Тело болело все целиком, даже дышалось с трудом. Сознание то уплывало, то возвращалось. Я уже пробовала оглядеться, когда меня откуда-то переносили в эту комнату. И это напугало меня так, что повторно осматриваться не хотелось. Мне мерещились какие-то бесконечные коридоры, по которым меня, причитая и голося, тащили черные женщины, похожие на тощих встрепанных ворон.

Странное ощущение некой неправильности всего мира накатывало волнами, и временами мне казалось, что я перестаю понимать разговор женщин. Не смысл слов, а сам язык говорящих. Он был совсем чужой, даже не славянский. Мне становилось то лучше, то хуже…

В моменты, когда я приходила в сознание, открывать глаза все равно было страшно. Рядом со мной тихо разговаривали три или четыре женщины, и диалог их казался мне таким безумным, что я продолжала лежать, не шевелясь и притворяясь мертвой. Тем более, что сейчас я понимала все слова. Только смысл беседы ускользал.

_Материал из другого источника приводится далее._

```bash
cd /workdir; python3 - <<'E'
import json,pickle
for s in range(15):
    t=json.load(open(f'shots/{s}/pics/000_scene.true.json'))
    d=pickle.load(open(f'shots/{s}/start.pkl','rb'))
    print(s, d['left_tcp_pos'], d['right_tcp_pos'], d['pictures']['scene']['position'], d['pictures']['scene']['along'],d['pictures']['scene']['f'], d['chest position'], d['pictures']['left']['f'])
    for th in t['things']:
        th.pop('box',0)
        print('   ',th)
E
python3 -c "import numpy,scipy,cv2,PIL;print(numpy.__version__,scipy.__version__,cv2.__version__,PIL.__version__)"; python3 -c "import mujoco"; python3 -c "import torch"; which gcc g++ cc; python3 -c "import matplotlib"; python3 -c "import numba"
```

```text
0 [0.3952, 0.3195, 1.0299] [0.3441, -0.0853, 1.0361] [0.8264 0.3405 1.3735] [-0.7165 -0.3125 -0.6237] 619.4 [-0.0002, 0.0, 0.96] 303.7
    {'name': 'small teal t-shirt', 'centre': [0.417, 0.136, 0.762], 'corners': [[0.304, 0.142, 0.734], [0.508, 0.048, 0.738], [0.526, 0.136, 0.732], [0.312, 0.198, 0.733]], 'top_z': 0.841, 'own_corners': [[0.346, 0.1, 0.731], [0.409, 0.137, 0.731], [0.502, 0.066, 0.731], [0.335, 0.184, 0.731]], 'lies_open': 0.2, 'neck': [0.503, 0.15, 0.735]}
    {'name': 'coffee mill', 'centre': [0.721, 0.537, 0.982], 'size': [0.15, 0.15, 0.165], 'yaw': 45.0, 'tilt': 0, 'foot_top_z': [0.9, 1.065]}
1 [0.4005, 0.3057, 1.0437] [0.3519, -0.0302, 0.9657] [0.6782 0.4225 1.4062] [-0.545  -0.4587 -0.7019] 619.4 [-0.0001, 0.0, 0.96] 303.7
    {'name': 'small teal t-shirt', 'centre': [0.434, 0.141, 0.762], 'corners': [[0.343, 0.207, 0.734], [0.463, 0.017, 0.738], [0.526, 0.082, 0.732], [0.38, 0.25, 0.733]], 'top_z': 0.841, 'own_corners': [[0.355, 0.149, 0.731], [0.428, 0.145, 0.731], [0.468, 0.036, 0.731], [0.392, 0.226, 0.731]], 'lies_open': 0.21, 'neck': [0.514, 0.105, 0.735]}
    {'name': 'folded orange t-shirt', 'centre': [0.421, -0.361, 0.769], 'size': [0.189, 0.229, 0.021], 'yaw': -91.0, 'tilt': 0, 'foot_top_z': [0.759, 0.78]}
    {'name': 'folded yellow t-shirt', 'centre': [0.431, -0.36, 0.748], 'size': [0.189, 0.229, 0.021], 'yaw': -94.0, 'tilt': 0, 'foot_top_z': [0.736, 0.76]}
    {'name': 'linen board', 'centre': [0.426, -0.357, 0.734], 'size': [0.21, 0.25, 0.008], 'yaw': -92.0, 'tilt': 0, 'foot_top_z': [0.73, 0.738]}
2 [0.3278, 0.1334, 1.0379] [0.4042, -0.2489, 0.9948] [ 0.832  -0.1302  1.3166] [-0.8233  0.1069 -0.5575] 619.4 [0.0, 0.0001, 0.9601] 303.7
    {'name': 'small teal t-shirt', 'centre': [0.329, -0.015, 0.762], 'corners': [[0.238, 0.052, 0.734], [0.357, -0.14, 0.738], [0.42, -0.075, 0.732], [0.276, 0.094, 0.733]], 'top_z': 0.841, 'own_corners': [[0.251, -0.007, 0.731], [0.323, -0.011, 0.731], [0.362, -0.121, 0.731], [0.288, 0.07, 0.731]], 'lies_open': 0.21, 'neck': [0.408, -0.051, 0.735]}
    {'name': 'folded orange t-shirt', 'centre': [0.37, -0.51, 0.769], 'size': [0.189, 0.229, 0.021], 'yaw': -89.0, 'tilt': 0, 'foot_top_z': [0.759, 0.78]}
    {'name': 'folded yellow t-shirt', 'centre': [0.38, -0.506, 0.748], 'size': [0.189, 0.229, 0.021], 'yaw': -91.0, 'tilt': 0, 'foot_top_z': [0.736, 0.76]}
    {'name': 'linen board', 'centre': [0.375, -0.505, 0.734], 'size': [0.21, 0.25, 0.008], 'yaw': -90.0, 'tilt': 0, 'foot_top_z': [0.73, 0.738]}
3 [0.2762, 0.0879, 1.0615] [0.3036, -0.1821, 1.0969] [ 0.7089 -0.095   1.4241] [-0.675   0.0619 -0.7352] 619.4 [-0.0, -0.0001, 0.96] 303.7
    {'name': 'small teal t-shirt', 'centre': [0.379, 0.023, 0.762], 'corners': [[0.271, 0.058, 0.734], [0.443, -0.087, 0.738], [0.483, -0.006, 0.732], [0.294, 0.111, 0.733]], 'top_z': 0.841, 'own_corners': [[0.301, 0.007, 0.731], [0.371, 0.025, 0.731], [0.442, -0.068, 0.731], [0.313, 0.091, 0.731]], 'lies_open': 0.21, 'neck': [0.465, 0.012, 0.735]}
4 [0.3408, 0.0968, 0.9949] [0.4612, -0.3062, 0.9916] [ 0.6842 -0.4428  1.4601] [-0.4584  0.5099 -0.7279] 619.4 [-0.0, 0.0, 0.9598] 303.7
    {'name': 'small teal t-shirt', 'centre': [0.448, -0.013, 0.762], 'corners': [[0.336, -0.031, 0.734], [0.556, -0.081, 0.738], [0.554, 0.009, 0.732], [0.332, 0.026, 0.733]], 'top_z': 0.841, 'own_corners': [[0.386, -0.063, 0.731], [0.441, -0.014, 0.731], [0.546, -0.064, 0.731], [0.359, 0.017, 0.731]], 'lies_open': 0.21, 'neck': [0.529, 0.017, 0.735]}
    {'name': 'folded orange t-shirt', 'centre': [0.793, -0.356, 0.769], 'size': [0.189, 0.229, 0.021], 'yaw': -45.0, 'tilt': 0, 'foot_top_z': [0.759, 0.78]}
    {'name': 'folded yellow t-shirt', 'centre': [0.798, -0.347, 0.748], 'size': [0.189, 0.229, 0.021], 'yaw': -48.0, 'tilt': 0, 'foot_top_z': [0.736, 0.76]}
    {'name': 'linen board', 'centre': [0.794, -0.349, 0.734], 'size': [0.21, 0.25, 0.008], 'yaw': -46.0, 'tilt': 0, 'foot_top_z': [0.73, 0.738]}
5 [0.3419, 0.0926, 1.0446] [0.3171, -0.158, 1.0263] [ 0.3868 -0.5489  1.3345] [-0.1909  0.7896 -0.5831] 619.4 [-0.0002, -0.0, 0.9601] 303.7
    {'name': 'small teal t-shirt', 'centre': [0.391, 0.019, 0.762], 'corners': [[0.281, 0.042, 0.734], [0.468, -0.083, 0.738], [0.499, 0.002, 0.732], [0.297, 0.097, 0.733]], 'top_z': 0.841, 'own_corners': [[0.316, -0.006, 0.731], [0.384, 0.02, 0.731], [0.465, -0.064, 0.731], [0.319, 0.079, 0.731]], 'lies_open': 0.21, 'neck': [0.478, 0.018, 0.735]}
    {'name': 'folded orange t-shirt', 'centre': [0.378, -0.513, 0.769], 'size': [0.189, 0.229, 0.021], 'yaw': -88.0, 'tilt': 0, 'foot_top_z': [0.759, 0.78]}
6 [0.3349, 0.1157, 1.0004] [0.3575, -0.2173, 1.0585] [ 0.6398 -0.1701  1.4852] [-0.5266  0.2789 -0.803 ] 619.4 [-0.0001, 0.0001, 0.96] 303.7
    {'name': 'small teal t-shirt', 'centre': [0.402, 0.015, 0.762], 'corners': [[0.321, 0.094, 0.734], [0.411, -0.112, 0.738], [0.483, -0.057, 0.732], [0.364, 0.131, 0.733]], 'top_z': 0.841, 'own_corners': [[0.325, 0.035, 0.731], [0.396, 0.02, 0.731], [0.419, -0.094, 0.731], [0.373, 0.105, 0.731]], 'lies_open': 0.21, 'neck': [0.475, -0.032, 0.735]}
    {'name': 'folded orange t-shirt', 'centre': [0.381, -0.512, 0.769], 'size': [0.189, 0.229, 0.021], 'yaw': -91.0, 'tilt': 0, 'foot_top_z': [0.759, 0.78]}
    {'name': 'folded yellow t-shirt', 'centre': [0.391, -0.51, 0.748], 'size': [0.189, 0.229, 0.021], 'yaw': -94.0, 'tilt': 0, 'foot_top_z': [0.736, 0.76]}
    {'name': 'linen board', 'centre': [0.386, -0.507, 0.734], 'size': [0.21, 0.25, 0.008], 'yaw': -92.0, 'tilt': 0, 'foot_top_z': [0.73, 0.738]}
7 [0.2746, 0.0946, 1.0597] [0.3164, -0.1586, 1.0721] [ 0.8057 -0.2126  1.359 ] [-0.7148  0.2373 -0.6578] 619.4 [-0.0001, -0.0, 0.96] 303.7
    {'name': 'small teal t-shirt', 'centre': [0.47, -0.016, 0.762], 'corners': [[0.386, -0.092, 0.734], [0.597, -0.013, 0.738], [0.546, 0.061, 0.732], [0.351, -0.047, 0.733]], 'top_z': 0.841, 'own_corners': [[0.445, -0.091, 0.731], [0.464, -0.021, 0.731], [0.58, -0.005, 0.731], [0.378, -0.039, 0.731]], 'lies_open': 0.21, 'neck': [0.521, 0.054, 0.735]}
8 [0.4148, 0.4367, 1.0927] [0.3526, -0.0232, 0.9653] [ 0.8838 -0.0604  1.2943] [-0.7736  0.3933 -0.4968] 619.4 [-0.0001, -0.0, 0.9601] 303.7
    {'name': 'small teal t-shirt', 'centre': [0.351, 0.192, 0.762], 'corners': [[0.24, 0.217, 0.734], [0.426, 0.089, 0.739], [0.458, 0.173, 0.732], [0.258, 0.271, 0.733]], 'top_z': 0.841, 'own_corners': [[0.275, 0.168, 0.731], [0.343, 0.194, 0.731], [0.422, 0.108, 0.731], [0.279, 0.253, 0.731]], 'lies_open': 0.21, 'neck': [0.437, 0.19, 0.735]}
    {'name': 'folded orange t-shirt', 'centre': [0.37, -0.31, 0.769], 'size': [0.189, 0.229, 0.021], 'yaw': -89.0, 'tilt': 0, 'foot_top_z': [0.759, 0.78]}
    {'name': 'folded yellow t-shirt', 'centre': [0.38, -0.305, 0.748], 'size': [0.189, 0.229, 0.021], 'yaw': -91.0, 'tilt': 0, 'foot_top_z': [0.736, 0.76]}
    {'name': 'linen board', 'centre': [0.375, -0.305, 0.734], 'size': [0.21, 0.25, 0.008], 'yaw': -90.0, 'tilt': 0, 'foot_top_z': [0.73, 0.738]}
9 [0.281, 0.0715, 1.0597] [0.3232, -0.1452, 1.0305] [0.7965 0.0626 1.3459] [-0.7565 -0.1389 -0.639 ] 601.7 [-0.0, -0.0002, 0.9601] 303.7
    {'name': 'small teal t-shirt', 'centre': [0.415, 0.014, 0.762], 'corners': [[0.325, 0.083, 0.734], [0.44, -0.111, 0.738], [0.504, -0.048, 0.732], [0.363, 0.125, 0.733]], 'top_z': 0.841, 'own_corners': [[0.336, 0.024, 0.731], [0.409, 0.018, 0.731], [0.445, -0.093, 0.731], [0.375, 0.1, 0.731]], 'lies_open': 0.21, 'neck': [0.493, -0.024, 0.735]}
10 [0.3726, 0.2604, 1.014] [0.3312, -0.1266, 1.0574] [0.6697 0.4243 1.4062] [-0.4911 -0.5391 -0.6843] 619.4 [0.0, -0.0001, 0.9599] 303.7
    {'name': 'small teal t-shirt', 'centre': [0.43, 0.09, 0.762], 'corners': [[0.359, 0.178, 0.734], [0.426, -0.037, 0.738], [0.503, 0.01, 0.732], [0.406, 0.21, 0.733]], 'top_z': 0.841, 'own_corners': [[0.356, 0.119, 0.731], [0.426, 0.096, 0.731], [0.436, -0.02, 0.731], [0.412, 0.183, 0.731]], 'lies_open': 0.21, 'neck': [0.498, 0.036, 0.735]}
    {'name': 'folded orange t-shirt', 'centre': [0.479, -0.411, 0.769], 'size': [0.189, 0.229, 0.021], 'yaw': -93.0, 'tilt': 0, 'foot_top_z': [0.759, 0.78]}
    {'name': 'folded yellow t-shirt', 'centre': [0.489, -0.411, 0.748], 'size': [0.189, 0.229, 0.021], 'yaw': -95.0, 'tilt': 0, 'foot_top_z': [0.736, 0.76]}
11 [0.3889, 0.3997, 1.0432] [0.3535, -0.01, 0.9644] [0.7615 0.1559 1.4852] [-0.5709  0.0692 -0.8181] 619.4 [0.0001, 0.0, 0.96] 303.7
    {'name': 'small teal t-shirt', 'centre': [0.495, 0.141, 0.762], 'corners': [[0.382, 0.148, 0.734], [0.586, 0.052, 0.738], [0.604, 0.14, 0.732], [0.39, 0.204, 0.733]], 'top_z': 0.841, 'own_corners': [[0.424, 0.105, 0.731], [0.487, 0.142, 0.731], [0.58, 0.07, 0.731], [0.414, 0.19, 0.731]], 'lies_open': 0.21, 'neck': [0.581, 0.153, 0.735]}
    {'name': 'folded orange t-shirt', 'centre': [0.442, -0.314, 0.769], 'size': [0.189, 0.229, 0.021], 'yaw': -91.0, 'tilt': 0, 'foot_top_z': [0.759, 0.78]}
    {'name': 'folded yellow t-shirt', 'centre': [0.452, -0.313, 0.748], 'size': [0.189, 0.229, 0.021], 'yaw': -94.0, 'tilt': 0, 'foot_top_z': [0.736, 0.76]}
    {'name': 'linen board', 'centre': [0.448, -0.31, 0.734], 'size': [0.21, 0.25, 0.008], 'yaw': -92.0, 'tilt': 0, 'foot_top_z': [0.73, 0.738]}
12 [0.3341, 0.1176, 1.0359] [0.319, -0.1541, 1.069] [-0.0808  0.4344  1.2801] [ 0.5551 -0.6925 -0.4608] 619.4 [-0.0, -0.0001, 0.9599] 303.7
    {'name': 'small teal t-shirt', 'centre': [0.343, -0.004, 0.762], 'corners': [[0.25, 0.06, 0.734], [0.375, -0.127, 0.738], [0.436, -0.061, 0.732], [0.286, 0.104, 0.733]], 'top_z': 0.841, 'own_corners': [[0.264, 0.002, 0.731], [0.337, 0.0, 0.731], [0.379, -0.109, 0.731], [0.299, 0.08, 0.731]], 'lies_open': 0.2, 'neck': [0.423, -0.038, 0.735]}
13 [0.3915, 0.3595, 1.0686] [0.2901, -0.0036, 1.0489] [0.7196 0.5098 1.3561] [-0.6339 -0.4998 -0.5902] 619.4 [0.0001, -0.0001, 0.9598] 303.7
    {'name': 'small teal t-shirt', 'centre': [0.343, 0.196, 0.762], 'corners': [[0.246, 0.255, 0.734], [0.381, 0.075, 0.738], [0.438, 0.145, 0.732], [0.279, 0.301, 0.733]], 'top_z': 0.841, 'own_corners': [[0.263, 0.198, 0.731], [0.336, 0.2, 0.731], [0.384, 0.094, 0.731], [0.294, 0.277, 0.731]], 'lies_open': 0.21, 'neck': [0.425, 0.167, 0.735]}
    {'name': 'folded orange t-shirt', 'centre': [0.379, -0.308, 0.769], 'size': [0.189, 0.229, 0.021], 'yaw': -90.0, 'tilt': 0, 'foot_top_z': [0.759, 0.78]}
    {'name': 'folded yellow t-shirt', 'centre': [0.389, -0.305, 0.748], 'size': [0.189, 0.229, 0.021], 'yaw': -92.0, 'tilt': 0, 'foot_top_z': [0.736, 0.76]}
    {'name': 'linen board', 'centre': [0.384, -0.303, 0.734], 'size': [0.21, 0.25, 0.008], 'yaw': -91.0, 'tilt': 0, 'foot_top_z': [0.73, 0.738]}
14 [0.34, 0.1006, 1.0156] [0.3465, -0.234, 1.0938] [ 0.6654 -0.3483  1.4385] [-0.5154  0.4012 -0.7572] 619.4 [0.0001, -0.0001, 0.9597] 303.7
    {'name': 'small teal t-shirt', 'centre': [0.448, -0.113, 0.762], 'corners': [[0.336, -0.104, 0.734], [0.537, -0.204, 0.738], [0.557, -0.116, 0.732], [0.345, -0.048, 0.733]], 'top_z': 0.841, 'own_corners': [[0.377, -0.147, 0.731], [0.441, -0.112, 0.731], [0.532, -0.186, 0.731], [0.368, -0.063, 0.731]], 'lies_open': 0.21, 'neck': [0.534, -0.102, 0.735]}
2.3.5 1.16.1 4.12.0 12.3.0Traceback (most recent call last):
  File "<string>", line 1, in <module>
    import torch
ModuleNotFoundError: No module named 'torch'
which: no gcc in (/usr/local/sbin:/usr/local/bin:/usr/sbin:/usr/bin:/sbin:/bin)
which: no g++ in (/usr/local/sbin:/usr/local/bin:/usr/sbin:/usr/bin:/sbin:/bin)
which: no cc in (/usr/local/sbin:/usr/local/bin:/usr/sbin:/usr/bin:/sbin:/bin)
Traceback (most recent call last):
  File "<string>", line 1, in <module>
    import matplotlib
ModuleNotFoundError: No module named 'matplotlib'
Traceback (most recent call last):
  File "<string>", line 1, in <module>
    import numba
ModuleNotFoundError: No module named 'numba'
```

— …неужели она сама? Неужели даже гнева Господня не побоялась?!
— Кто знает, сестра Эшли. Только я последним человеком буду, кто девочку осудит. Вспомните, что с его второй женой было. Вспомнили? От то-то и оно! Как у покойной Роуз сил-то хватило столько лет терпеть их. Прости Господь ей все прегрешение и упокой душу страдалицы…
— Сколь она прожила-то в браке?
— Лет семь, не менее.
— И не говорите, сестры. Как вспомню последний день святого Патрика, так и перекрестится тянет. Как она, бедняжка, до церкви-то дохромала тогда? Я ведь ей сама раны промывала. И видно, что от плети… А она только глаза долу держит и твердит, что упала.
— Сказывают, что герцог войска собирает. Баронет-то в Грондер по осени уйдет. Вроде как поход дальний ожидается по весне. А в зиму войска при герцоге кормиться будут и всяческому бою обучаться. Вот Слепой барон и решил сына оженить напоследок еще разок. Вдруг хоть эта невестка плодовитой окажется.
— Нипочем бы я своего ребенка в ихнее логово не отдала! Это у Слепого третья невестка уже будет. И ведь заедят они ей жизнь. Как есть заедят. Сама баронесса и постарается. Как же родителям кровинку-то свою не жаль?
— Ой, сестра Айслин, их тоже понять можно… У родителей она аж седьмая. Старших-то они пристроили уже, а Клэр так и не сговорили ни с кем. Семья ведь все беднее и беднее. Ну-ка, столько добра в приданое раздать!
— Вот кому Господь плодовитость-то без ума дал! Матушка, госпожа Висла, ее опять пузатая ходит. Давеча приходила, свечку ставила за благополучие рода: все сына мечтает родить. Они лишний рот скинули, да и радуются, что хоть голодать девица не будет.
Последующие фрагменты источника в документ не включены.